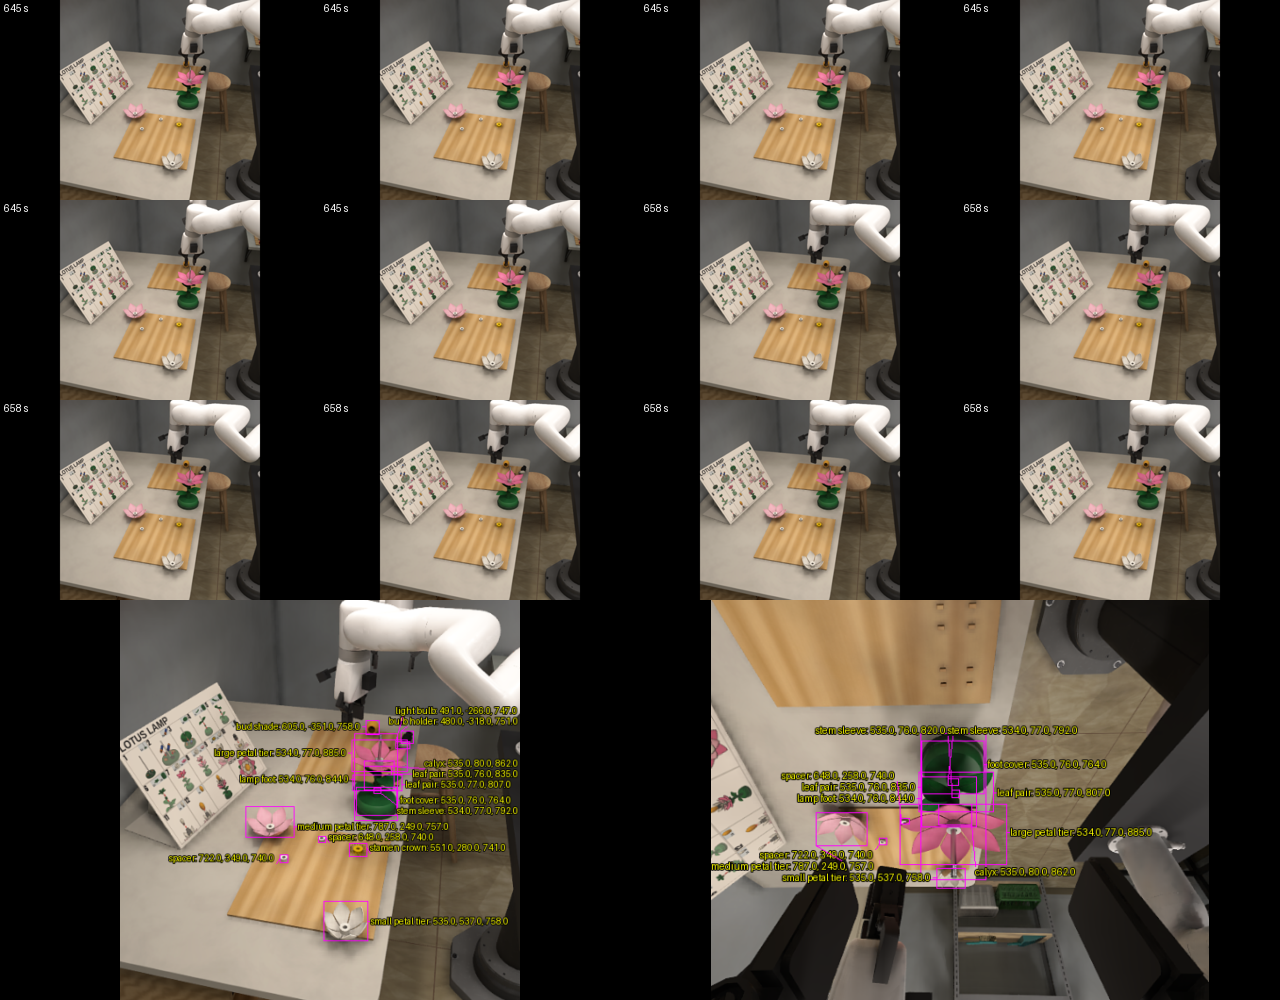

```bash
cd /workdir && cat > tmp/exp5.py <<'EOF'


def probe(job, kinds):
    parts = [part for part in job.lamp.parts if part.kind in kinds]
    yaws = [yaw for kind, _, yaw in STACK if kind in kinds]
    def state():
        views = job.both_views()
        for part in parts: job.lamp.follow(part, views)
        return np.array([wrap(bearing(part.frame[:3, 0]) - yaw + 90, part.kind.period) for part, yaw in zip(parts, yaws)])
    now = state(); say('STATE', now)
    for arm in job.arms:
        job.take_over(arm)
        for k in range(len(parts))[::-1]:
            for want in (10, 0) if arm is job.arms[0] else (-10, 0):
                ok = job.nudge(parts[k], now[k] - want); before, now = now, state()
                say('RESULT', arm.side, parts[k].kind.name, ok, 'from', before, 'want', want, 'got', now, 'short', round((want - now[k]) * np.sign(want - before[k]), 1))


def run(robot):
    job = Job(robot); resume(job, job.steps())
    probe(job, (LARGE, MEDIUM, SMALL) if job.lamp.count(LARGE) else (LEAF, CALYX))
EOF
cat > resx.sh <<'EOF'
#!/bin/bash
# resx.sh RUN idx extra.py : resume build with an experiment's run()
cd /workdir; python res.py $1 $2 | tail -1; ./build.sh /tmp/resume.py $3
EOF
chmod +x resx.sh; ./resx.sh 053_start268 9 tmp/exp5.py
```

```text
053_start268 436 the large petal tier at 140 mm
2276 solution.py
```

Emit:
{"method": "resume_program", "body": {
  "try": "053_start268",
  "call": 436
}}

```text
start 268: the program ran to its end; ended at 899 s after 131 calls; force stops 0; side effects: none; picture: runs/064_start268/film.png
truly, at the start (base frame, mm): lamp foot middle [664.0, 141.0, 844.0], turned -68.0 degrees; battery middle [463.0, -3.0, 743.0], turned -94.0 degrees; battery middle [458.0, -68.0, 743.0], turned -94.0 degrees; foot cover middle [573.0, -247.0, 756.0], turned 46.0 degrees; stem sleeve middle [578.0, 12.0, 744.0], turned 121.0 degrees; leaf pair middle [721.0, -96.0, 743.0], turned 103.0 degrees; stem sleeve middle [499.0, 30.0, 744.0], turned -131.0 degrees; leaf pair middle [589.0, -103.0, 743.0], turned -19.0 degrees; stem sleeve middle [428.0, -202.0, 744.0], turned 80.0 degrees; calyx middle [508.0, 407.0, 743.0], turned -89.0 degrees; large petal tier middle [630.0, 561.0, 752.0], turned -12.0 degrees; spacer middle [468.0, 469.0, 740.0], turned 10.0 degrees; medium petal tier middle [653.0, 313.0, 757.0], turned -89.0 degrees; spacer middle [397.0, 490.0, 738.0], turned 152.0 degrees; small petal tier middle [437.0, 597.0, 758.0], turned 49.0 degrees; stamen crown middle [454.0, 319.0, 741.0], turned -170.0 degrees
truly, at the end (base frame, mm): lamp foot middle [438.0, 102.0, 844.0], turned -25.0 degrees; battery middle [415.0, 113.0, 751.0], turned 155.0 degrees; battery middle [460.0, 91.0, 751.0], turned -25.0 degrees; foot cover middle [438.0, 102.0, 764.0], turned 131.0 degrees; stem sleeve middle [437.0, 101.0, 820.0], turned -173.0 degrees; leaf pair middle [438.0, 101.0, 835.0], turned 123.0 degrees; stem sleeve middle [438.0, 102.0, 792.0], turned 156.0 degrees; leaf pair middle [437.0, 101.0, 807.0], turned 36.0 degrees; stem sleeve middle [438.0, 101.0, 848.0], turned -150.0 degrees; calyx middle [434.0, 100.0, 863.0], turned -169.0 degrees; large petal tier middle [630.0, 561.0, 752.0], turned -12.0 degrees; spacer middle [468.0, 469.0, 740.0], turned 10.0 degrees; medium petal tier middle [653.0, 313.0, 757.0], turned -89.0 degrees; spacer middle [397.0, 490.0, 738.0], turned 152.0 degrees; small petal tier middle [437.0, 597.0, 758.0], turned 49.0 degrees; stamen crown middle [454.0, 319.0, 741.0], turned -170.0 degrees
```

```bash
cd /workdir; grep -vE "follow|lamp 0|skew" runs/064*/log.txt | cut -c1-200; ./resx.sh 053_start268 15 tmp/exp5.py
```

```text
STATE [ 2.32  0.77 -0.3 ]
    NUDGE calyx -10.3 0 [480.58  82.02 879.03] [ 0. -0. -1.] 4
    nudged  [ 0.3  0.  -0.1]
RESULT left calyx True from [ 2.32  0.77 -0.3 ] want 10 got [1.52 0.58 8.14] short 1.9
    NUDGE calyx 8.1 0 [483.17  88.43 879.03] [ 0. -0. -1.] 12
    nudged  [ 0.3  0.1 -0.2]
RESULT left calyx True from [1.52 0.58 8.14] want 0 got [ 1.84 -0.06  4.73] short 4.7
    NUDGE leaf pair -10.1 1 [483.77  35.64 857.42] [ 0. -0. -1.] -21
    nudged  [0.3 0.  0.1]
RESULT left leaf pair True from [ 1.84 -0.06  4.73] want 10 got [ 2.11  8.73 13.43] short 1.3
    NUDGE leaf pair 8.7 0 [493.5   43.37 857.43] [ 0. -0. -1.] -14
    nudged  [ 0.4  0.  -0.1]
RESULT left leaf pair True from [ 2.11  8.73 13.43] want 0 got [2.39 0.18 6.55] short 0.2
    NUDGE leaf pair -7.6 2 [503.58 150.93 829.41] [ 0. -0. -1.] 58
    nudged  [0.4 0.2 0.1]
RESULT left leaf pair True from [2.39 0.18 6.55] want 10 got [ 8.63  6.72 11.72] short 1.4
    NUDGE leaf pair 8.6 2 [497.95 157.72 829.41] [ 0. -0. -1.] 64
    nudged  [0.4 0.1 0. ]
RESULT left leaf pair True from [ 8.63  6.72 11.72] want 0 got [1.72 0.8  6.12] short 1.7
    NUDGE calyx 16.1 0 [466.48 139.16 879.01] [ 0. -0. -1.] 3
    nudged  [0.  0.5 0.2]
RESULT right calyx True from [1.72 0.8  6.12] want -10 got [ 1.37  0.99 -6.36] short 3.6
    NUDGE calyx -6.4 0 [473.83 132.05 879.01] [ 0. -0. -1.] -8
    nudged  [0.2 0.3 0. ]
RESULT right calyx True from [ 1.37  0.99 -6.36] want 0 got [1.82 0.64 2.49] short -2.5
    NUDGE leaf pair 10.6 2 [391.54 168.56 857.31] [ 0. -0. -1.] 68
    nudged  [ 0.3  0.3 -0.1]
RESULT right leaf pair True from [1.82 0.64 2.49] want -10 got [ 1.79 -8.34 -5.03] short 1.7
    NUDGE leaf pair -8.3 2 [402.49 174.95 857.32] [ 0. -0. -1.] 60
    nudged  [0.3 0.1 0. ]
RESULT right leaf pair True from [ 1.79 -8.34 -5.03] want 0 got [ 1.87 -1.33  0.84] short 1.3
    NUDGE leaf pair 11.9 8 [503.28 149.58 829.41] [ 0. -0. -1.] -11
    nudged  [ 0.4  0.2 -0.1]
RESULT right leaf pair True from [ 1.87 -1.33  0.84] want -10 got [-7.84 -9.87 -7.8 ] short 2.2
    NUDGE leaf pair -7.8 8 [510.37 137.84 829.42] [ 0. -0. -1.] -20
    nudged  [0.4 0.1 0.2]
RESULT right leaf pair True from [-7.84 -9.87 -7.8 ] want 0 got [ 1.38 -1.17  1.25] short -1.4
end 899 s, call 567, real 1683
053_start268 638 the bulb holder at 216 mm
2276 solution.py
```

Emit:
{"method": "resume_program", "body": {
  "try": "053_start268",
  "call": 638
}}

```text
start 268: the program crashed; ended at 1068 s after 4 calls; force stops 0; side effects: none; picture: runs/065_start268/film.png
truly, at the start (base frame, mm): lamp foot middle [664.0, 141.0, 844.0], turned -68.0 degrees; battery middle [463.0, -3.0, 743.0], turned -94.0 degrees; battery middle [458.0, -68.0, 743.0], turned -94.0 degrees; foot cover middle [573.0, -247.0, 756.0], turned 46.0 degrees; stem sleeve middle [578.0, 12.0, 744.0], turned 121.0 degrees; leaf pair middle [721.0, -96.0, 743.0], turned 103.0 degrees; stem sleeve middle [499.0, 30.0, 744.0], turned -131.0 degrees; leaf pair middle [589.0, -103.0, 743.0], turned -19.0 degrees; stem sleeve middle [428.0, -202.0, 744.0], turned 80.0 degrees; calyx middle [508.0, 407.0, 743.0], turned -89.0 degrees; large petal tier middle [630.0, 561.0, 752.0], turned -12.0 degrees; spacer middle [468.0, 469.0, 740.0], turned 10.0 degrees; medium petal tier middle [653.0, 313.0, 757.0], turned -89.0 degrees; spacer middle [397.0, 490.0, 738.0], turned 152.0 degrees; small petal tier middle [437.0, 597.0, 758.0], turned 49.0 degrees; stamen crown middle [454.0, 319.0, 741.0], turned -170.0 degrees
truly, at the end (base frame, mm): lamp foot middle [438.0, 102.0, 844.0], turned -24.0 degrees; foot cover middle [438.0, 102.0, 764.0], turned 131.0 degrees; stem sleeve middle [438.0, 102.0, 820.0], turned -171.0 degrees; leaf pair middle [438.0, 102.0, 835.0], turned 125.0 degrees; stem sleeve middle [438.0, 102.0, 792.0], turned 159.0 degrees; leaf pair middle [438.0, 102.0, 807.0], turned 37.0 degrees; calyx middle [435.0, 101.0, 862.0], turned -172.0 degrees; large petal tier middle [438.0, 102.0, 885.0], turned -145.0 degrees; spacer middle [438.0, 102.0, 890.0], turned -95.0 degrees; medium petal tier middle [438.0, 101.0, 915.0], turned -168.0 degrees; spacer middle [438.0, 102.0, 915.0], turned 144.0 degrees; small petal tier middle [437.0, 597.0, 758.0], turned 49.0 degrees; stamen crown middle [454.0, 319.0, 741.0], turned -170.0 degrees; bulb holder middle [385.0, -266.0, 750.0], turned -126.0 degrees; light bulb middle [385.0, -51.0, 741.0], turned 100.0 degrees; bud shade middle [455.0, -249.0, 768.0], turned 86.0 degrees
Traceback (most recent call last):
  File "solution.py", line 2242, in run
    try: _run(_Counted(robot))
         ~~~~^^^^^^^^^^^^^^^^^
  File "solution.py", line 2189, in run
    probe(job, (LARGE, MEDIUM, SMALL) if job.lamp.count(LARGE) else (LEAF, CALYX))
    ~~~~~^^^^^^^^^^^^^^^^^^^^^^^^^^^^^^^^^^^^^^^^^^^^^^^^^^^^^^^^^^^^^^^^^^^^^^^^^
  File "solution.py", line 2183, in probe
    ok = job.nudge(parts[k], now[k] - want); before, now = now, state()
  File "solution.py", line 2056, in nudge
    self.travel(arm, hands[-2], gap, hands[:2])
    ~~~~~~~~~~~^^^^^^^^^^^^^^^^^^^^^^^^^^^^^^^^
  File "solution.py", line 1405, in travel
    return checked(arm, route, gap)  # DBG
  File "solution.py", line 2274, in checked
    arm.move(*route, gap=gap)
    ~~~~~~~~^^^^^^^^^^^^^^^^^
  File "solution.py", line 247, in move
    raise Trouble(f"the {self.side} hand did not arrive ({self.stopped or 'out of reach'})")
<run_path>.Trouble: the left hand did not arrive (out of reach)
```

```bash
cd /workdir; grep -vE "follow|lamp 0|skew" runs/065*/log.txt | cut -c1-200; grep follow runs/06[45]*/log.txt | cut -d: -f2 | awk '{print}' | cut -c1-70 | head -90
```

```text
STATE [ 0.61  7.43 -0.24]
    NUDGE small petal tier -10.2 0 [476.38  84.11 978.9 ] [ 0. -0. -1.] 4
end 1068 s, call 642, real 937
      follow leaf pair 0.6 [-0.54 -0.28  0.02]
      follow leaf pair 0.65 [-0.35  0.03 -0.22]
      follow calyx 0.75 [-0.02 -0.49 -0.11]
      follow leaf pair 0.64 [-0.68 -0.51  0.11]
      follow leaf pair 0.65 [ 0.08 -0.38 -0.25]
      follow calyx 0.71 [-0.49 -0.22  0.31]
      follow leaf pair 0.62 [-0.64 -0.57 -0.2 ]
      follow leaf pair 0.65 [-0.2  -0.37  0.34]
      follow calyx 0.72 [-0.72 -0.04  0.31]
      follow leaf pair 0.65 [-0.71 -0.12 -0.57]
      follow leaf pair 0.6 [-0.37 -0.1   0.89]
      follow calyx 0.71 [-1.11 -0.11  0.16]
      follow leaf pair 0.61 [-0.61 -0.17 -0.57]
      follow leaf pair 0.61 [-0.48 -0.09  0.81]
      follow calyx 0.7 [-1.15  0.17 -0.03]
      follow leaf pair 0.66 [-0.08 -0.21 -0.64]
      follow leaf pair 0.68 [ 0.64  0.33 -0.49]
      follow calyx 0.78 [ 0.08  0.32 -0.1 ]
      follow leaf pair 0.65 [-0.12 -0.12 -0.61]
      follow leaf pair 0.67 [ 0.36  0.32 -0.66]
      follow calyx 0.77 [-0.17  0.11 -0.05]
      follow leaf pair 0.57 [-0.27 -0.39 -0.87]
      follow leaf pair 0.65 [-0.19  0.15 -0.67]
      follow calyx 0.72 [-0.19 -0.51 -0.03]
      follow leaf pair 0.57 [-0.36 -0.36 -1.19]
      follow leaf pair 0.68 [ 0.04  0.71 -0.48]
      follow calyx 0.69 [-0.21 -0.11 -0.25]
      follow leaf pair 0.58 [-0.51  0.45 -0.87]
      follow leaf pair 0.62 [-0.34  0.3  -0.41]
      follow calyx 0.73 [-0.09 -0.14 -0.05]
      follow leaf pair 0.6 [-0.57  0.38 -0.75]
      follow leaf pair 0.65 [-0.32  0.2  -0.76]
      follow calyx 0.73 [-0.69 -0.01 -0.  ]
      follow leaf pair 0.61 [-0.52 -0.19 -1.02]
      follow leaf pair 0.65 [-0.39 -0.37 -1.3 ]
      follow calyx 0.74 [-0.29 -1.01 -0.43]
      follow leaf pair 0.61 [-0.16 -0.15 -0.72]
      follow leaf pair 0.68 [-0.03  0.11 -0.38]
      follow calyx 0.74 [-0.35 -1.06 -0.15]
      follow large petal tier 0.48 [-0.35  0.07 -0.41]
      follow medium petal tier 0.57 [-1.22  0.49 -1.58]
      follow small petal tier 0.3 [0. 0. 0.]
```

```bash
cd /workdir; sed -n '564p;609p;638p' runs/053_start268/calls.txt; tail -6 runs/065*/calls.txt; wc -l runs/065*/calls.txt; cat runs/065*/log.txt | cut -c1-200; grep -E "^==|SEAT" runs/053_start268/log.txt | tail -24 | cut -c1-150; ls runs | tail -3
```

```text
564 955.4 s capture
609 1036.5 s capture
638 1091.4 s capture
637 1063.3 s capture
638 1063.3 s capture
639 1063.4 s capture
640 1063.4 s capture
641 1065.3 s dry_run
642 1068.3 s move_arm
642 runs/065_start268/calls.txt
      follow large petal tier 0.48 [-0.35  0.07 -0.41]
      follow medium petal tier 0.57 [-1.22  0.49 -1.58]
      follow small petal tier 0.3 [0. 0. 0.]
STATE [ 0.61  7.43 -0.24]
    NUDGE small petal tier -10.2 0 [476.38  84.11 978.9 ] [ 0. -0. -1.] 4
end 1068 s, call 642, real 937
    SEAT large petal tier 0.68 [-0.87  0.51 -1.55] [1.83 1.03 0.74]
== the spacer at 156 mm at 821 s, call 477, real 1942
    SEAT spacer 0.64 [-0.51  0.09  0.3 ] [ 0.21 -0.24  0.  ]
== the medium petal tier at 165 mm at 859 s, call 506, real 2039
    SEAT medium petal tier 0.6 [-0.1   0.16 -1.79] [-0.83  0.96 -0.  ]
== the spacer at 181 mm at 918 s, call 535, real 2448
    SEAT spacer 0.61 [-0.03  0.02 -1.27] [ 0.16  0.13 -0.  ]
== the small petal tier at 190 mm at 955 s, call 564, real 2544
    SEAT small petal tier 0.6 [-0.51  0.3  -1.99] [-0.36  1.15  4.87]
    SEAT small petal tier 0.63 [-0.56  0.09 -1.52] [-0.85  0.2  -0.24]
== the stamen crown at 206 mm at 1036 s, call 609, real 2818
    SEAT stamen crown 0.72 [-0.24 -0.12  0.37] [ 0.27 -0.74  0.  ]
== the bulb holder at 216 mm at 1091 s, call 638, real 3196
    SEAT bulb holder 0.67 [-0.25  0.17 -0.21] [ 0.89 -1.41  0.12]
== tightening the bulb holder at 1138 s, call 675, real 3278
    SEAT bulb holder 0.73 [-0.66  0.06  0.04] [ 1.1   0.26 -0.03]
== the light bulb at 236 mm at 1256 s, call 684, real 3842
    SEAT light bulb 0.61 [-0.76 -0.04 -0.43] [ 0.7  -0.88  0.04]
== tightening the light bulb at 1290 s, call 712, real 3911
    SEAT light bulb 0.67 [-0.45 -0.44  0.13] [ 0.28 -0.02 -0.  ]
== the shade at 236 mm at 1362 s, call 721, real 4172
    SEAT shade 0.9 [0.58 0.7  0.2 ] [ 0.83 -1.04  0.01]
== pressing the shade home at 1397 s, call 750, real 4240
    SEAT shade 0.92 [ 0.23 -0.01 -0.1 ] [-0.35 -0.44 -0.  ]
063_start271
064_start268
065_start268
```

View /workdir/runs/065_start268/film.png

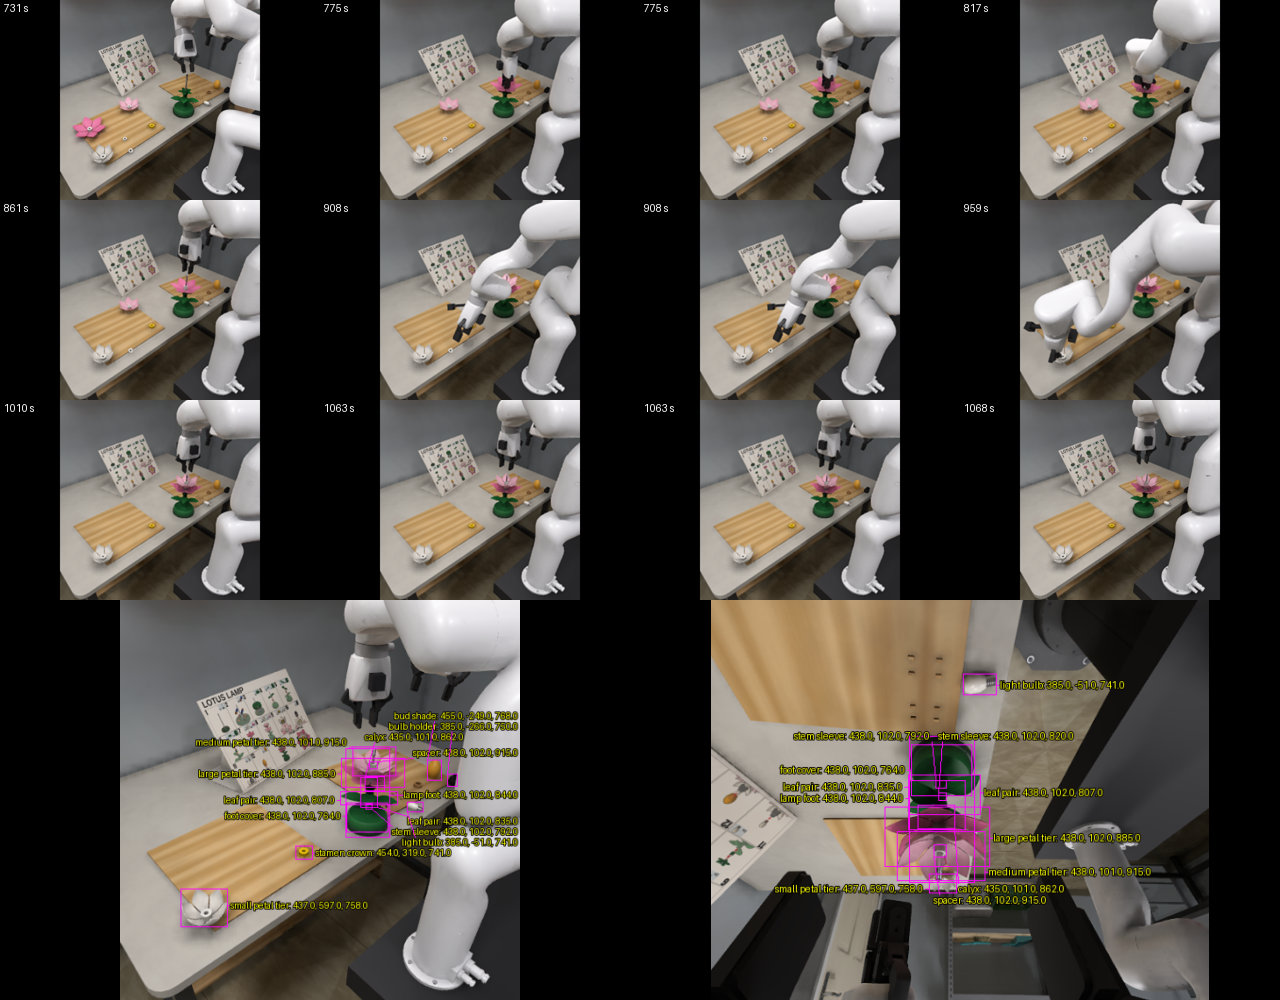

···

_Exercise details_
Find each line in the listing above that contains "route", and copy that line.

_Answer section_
    return checked(arm, route, gap)  # DBG
    arm.move(*route, gap=gap)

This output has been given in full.